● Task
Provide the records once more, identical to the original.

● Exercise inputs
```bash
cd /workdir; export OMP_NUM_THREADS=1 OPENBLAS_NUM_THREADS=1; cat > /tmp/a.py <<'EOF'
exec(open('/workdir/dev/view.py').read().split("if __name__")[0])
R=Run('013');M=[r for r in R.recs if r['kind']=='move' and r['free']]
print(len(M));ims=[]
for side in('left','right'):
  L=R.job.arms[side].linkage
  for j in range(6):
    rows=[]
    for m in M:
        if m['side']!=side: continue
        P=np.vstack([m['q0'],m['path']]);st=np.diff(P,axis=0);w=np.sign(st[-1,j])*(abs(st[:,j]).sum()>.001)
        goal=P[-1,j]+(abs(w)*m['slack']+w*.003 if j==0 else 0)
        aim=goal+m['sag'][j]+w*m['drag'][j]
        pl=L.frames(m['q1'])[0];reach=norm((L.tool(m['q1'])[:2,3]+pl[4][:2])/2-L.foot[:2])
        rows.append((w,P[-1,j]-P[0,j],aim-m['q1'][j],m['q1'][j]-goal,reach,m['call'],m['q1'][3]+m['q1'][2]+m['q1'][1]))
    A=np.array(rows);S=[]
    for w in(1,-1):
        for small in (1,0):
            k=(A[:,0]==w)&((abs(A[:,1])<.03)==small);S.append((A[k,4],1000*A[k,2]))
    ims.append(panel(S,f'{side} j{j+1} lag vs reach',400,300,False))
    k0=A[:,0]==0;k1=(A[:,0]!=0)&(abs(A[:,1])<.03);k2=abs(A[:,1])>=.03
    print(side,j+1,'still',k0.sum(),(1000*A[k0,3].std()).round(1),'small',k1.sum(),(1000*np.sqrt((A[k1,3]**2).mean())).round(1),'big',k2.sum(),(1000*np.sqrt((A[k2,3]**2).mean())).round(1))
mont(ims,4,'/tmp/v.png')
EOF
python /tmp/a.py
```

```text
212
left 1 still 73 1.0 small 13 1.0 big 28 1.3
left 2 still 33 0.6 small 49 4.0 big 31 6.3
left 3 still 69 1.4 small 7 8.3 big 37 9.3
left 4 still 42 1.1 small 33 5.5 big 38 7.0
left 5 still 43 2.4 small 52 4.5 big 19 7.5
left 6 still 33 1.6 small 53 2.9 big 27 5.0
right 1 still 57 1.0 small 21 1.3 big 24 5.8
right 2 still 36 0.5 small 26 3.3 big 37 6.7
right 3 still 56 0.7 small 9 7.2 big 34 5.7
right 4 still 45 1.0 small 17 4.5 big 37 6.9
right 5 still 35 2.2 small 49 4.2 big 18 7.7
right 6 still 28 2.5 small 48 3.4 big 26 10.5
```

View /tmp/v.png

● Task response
```bash
cd /workdir; export OMP_NUM_THREADS=1 OPENBLAS_NUM_THREADS=1; cat > /tmp/a.py <<'EOF'
exec(open('/workdir/dev/view.py').read().split("if __name__")[0])
R=Run('013');M=[r for r in R.recs if r['kind']=='move' and r['free']]
print(len(M));ims=[]
for side in('left','right'):
  L=R.job.arms[side].linkage
  for j in range(6):
    rows=[]
    for m in M:
        if m['side']!=side: continue
        P=np.vstack([m['q0'],m['path']]);st=np.diff(P,axis=0);w=np.sign(st[-1,j])*(abs(st[:,j]).sum()>.001)
        goal=P[-1,j]+(abs(w)*m['slack']+w*.003 if j==0 else 0)
        aim=goal+m['sag'][j]+w*m['drag'][j]
        pl=L.frames(m['q1'])[0];reach=norm((L.tool(m['q1'])[:2,3]+pl[4][:2])/2-L.foot[:2])
        rows.append((w,P[-1,j]-P[0,j],aim-m['q1'][j],m['q1'][j]-goal,reach,m['call'],m['q1'][3]+m['q1'][2]+m['q1'][1]))
    A=np.array(rows);S=[]
    for w in(1,-1):
        for small in (1,0):
            k=(A[:,0]==w)&((abs(A[:,1])<.03)==small);S.append((A[k,4],1000*A[k,2]))
    ims.append(panel(S,f'{side} j{j+1} lag vs reach',400,300,False))
    k0=A[:,0]==0;k1=(A[:,0]!=0)&(abs(A[:,1])<.03);k2=abs(A[:,1])>=.03
    print(side,j+1,'still',k0.sum(),(1000*A[k0,3].std()).round(1),'small',k1.sum(),(1000*np.sqrt((A[k1,3]**2).mean())).round(1),'big',k2.sum(),(1000*np.sqrt((A[k2,3]**2).mean())).round(1))
mont(ims,4,'/tmp/v.png')
EOF
python /tmp/a.py
```

```text
212
left 1 still 73 1.0 small 13 1.0 big 28 1.3
left 2 still 33 0.6 small 49 4.0 big 31 6.3
left 3 still 69 1.4 small 7 8.3 big 37 9.3
left 4 still 42 1.1 small 33 5.5 big 38 7.0
left 5 still 43 2.4 small 52 4.5 big 19 7.5
left 6 still 33 1.6 small 53 2.9 big 27 5.0
right 1 still 57 1.0 small 21 1.3 big 24 5.8
right 2 still 36 0.5 small 26 3.3 big 37 6.7
right 3 still 56 0.7 small 9 7.2 big 34 5.7
right 4 still 45 1.0 small 17 4.5 big 37 6.9
right 5 still 35 2.2 small 49 4.2 big 18 7.7
right 6 still 28 2.5 small 48 3.4 big 26 10.5
```

View /tmp/v.png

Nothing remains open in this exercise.